Se il link giusto è visibile, il passaggio è breve: trovare il ristorante su Google, cliccare Ordina online, aprire il menu, inviare l'ordine.
Per ristoranti, bar, caffetterie, pizzerie, locali da asporto e servizi di consegna è un passo semplice ma molto importante verso più ordini diretti.
Perché il link Google per ordinare conta così tanto
Google è il primo contatto con il tuo ristorante per molti ospiti.
Il cliente magari non conosce ancora il tuo nome. Oppure ha fame e cerca qualcosa nelle vicinanze. In quel momento non vuole una ricerca lunga.

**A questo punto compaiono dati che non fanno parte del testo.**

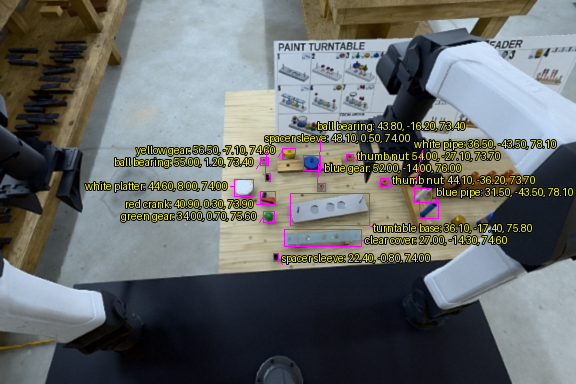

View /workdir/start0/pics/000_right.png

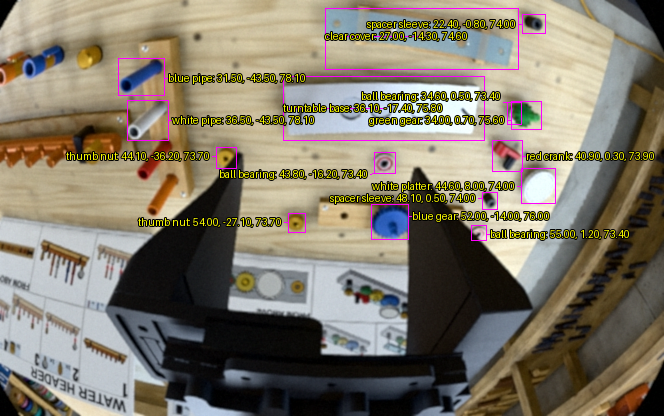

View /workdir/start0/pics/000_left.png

Vuole sapere: è aperto? consegna? posso ritirare? c'è un menu? posso ordinare subito?
Se il link manca o è sbagliato, di solito succede una di tre cose: il cliente chiama, ordina da un altro canale o sceglie un altro ristorante.
Se invece il link è ben visibile e porta alla pagina corretta, una ricerca Google può diventare subito un ordine.

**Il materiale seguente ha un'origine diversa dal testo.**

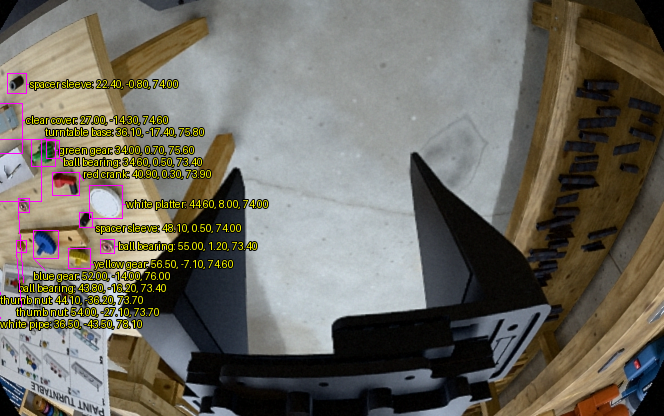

Per questo ogni ristorante che offre ordini online dovrebbe controllare e inserire correttamente il proprio link per ordinare su Google.
1. Che cos'è il link Google per ordinare?
Il link Google per ordinare è un link nel Profilo dell'attività Google che porta gli ospiti direttamente all'ordine online.
A seconda di vista, regione, dispositivo e interfaccia Google può comparire con etichette come Ordina online, Ritiro e consegna, Ordini online o Effettua un ordine.
Google spiega che le opzioni d'ordine possono comparire, secondo paese e regione, sotto un pulsante Ordina online o come link separati Effettua un ordine. Inoltre le attività possono gestire link personalizzati per ordinare e impostare un fornitore o link preferito.
Per il cliente il nome esatto non è decisivo.
Conta solo che il link porti direttamente alla pagina per ordinare.
Non a una homepage generica. Non a un vecchio PDF. Non a una pagina di test. Non a un dominio sbagliato.
Ma esattamente dove il cliente può ordinare.
2. Link al sito e link per ordinare: qual è la differenza?
Molti ristoratori pensano: il mio sito è già su Google, non basta?
Non sempre.
Link al sito e link per ordinare hanno compiti diversi.
Il link al sito porta di solito al sito normale del ristorante. Lì il cliente trova informazioni sul locale, immagini, orari, indirizzo, menu, contatti, note legali, prenotazioni e informazioni generali.
È importante. Ma dal sito all'ordine spesso ci sono più passaggi.
Il link per ordinare deve portare direttamente all'ordine online. Lì il cliente trova menu digitale, varianti prodotto, carrello, ritiro, consegna, zona consegna, ordine minimo, metodi di pagamento e checkout.
L'obiettivo non è informare. L'obiettivo è ordinare.
Per questo servono entrambi: link al sito per informazioni generali, link per ordinare online veloci.
3. Quale link inserire su Google?
Il link migliore è la pagina pubblica per ordinare che i clienti devono usare stabilmente.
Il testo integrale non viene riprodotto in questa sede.